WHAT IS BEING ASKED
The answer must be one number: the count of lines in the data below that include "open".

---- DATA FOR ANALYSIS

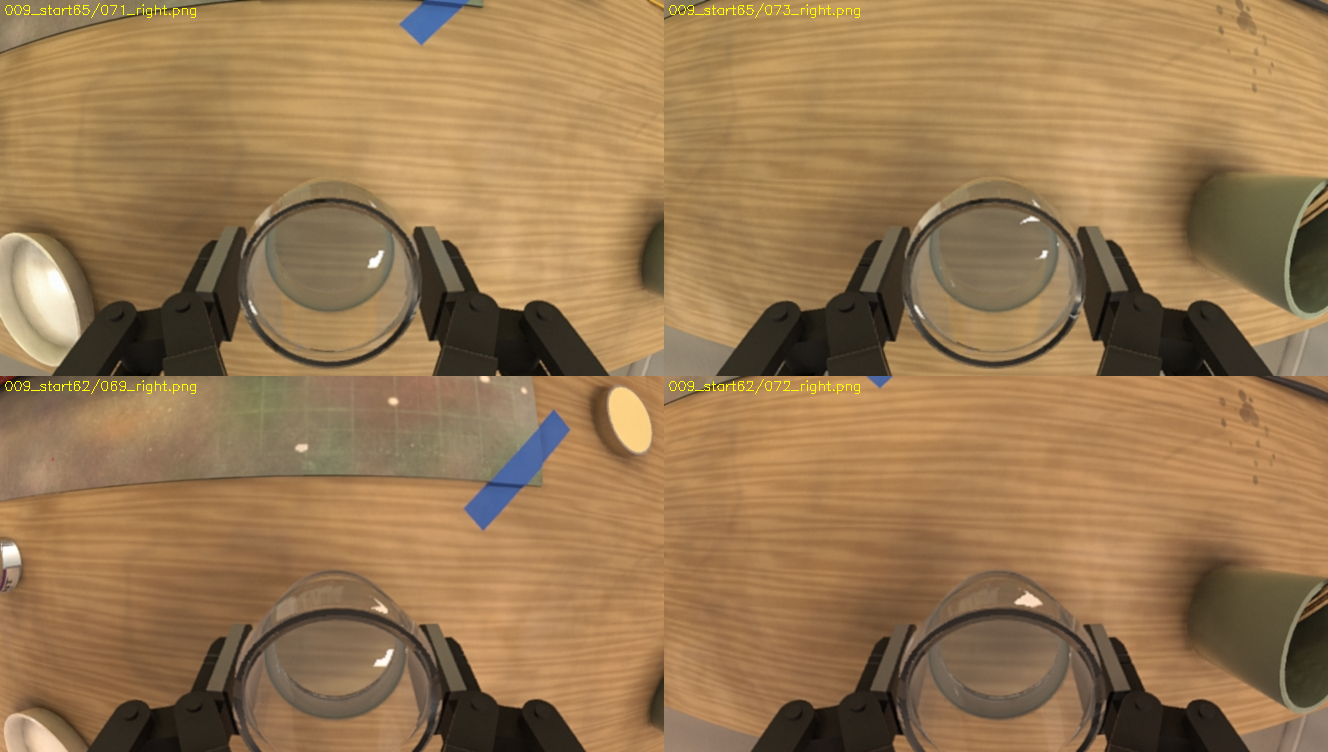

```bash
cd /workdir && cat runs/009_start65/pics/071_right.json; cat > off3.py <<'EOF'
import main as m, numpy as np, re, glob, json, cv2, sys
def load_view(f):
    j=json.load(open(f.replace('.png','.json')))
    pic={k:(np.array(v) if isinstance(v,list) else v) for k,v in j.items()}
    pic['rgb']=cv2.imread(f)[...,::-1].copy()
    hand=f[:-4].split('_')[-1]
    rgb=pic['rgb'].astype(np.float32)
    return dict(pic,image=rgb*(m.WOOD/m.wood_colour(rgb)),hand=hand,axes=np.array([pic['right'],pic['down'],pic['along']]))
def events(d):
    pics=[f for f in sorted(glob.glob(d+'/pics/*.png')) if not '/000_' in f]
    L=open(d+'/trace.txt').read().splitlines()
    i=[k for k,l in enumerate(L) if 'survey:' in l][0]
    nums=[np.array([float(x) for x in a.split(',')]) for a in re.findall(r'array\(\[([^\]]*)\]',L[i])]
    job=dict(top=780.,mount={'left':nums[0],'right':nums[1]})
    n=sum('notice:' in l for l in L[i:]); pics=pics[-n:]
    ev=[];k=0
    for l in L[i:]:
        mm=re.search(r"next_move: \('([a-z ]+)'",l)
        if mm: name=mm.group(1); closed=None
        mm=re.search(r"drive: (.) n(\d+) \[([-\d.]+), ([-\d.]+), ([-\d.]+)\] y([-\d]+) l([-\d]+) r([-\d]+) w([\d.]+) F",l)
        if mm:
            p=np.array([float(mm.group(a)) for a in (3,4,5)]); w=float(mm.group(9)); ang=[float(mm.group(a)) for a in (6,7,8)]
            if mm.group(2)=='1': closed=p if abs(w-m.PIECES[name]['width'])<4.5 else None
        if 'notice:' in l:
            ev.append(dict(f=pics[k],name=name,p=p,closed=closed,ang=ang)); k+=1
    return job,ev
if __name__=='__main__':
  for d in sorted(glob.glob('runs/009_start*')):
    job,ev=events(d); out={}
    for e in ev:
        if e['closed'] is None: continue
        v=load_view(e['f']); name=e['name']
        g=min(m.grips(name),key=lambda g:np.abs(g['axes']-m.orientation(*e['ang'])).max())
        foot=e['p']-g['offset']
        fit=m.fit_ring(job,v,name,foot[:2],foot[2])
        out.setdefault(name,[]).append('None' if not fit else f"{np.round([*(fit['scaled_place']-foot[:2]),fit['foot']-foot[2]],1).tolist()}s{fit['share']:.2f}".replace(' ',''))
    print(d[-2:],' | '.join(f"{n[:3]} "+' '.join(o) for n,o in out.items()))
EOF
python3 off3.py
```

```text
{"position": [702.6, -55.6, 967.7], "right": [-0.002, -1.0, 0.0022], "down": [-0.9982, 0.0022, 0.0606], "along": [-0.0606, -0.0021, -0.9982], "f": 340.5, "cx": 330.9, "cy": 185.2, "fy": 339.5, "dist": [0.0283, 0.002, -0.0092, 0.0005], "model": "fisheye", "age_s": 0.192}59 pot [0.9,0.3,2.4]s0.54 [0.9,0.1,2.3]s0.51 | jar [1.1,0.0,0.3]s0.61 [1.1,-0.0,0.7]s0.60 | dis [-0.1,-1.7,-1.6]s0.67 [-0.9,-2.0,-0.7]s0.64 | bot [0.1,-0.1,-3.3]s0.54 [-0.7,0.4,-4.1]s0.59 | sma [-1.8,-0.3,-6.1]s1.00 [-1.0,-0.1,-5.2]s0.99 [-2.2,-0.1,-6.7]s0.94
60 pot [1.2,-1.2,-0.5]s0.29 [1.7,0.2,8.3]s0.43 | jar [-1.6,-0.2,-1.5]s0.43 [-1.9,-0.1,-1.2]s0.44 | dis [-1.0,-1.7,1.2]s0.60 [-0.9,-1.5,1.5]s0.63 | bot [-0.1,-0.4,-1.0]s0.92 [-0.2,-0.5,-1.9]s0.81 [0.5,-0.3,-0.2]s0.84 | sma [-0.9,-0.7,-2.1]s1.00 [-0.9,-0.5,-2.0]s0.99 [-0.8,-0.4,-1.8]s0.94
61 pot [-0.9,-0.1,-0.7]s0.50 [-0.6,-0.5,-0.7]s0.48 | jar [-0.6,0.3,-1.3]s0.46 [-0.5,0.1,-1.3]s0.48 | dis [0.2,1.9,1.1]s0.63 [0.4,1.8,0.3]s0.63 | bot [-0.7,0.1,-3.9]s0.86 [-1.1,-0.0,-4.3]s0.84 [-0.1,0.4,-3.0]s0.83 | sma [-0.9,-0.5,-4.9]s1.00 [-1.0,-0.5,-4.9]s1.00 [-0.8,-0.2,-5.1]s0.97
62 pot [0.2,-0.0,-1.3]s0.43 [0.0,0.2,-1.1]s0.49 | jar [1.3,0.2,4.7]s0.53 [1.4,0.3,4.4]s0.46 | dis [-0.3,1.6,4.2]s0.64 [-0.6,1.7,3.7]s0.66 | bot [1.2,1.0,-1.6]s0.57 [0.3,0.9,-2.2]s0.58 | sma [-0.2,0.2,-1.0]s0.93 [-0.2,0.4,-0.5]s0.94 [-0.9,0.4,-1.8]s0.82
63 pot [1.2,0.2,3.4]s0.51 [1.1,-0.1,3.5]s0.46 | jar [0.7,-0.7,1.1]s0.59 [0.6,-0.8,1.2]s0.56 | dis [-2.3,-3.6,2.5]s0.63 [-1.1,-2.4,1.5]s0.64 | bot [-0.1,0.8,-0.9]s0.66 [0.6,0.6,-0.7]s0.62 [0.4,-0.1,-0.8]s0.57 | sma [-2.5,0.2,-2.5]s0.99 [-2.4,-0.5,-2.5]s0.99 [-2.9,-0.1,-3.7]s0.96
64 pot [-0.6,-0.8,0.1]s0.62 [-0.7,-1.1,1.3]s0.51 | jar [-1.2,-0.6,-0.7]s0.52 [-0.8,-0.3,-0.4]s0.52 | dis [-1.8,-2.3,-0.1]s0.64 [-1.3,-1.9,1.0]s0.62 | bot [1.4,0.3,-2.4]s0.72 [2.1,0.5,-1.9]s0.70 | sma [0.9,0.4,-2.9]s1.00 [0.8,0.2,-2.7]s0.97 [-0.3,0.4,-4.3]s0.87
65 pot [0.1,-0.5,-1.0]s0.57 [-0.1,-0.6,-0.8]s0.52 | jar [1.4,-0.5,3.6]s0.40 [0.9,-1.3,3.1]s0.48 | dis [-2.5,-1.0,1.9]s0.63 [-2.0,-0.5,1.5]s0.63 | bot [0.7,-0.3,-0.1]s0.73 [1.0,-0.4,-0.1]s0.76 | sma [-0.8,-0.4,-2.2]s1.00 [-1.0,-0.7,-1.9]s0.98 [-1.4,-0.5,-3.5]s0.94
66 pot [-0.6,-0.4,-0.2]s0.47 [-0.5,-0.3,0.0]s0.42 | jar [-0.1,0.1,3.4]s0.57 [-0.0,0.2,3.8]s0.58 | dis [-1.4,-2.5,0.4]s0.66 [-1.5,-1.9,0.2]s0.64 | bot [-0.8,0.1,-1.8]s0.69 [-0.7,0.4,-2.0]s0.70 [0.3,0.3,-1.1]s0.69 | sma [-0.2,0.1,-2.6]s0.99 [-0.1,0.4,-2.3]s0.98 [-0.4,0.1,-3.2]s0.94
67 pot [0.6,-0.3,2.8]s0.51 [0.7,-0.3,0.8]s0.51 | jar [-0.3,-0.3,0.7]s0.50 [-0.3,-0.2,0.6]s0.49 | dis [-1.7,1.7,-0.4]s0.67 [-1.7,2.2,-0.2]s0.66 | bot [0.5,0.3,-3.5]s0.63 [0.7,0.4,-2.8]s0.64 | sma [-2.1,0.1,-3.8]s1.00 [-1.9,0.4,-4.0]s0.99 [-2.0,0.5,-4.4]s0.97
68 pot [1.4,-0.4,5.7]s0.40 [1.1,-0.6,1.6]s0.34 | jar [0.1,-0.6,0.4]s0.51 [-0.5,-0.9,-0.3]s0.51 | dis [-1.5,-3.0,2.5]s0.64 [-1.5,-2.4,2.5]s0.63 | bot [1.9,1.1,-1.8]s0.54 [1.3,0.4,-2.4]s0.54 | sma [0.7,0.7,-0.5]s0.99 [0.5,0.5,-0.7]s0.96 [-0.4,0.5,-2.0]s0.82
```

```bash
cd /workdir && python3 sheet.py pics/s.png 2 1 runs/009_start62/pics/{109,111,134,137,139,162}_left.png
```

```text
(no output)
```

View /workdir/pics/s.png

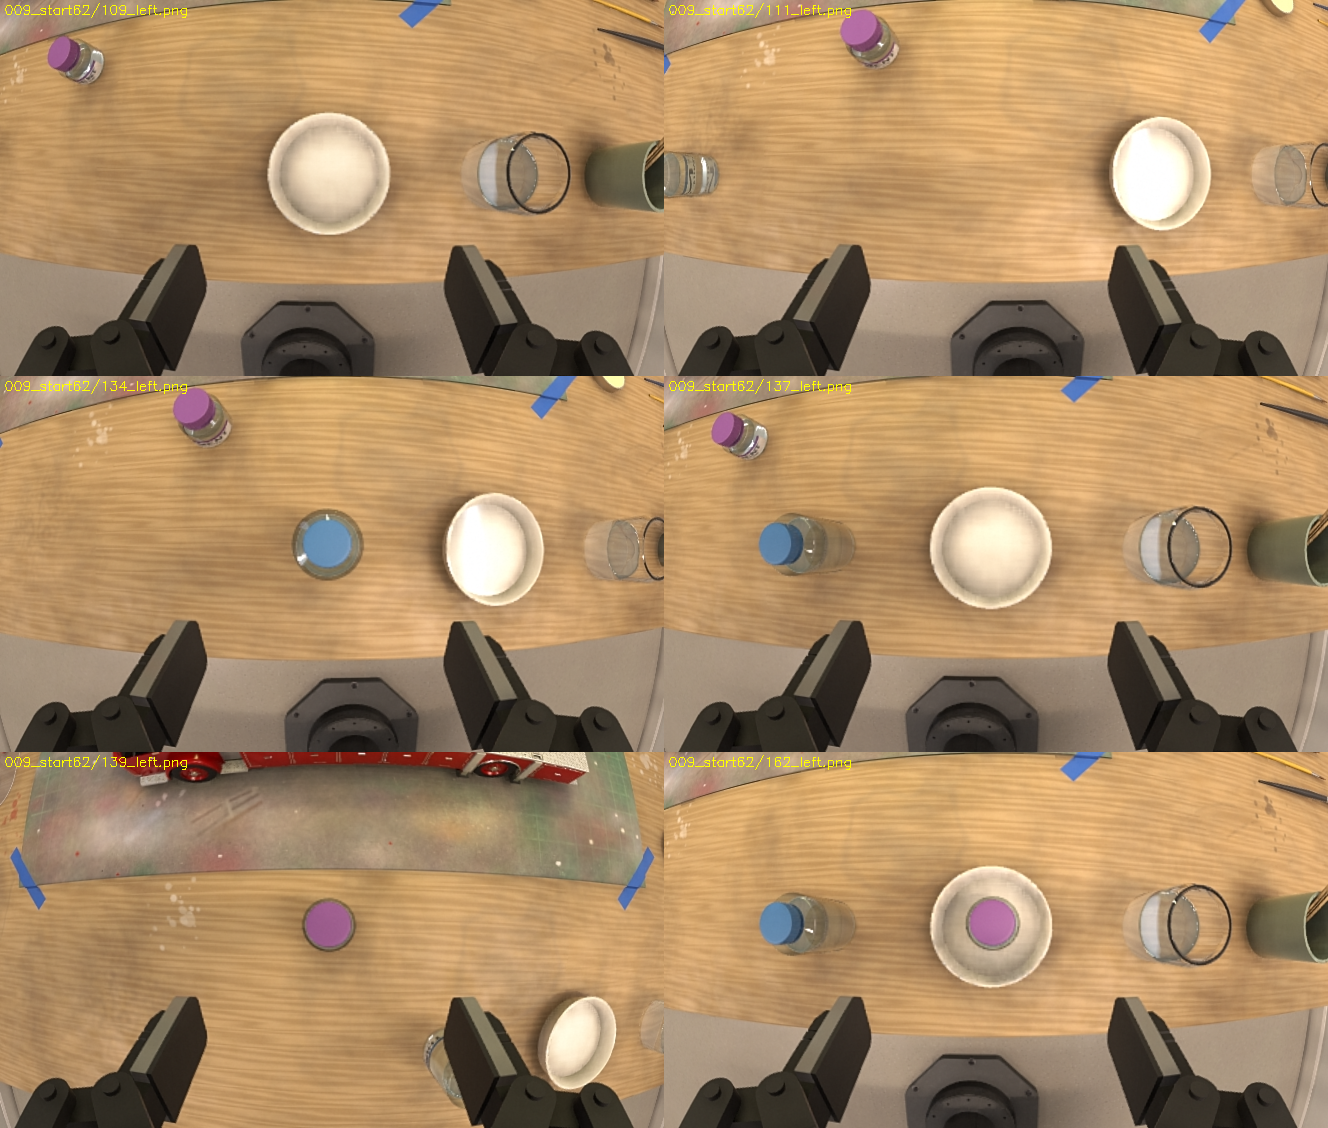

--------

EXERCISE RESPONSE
2